Manually deserializing Confluent format is easy but figuring out the right encoder for Spark is tricky. Thanks to the contributors of ABRiS project, they addressed all the issues in their project and now we are using it in our production. Here is the sample code to deserialize records:
var rawKafka = spark.readStream
.format("kafka")
.option("kafka.bootstrap.servers", config.bootstrapServers)
.option("subscribe", config.topic)
.option("startingOffsets", config.startingOffsets)
.load()
val commonRegistryConfig = Map(
SchemaManager.PARAM_SCHEMA_REGISTRY_URL -> config.schemaRegUrl,
SchemaManager.PARAM_SCHEMA_REGISTRY_TOPIC -> config.topic,
"basic.auth.credentials.source" -> "USER_INFO",
"schema.registry.basic.auth.user.info" -> s"${apiKey}:${apiPass}")
val keyRegistryConfig = commonRegistryConfig ++ Map(
SchemaManager.PARAM_KEY_SCHEMA_NAMING_STRATEGY -> "topic.name",
SchemaManager.PARAM_KEY_SCHEMA_NAMESPACE_FOR_RECORD_STRATEGY -> "key",
SchemaManager.PARAM_KEY_SCHEMA_ID -> "latest")

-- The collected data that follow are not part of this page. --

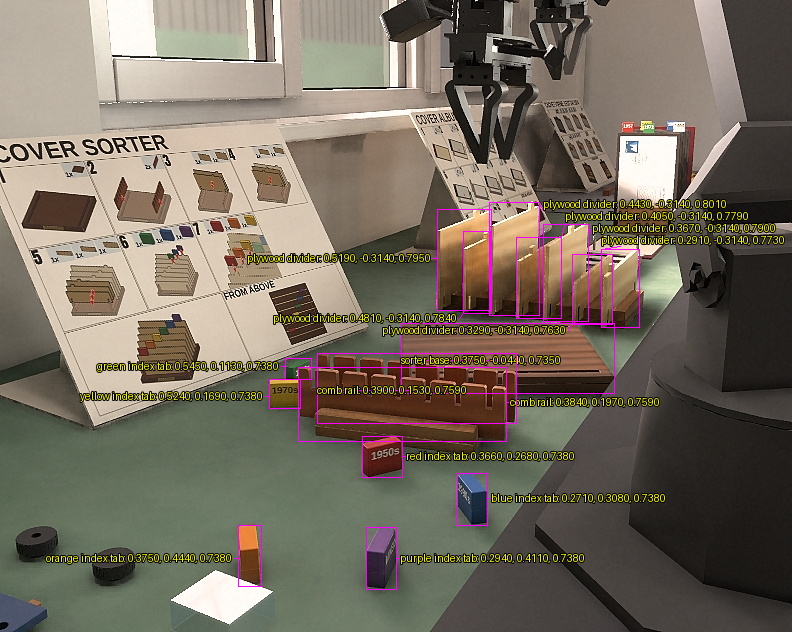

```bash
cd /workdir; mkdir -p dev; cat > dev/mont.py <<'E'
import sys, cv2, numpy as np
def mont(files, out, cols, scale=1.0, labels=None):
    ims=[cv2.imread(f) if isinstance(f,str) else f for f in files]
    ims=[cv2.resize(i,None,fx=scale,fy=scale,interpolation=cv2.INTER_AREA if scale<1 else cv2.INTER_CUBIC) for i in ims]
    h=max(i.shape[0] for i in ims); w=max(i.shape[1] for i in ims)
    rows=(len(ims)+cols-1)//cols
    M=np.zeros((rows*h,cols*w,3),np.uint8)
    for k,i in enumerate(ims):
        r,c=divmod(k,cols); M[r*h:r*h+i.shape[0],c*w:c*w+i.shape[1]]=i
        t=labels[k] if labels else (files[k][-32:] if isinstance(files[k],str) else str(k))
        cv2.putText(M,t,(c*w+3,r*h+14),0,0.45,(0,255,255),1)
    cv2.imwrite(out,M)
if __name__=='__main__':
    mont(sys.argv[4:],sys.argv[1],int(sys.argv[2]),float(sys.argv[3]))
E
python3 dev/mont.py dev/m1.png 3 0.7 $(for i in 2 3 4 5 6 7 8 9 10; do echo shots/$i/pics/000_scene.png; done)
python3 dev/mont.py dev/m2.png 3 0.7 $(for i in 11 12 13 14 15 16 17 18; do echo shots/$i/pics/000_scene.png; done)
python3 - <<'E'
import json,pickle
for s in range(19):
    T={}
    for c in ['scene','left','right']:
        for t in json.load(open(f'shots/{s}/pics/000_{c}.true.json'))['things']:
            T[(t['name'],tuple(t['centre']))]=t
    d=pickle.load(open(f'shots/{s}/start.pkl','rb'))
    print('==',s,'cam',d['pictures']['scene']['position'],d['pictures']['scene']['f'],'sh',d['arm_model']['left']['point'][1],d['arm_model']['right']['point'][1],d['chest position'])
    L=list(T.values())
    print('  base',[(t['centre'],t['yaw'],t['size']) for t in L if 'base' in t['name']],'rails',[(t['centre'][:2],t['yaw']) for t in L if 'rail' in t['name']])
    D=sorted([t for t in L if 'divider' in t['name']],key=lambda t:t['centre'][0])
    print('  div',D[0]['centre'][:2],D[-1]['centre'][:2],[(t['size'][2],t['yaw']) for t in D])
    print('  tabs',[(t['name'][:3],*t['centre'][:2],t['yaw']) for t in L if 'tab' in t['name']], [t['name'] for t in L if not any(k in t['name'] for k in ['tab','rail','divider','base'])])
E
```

val valueRegistryConfig = commonRegistryConfig ++ Map(
SchemaManager.PARAM_VALUE_SCHEMA_NAMING_STRATEGY -> "topic.name",
SchemaManager.PARAM_VALUE_SCHEMA_NAMESPACE_FOR_RECORD_STRATEGY -> "value",
SchemaManager.PARAM_VALUE_SCHEMA_ID -> "latest")
rawKafka.select(
from_confluent_avro(col("key"), keyRegistryConfig).alias("key"),
from_confluent_avro(col("value"), valueRegistryConfig).alias("value"))
Of course you should change the configuration values according to your need. Also pay attention to schema registry authentication method, we used basic authentication method:
"basic.auth.credentials.source" -> "USER_INFO",
"schema.registry.basic.auth.user.info" -> s"${apiKey}:${apiPass}"
If you have configured your schema registry to use other authentication methods,you should change these accordingly.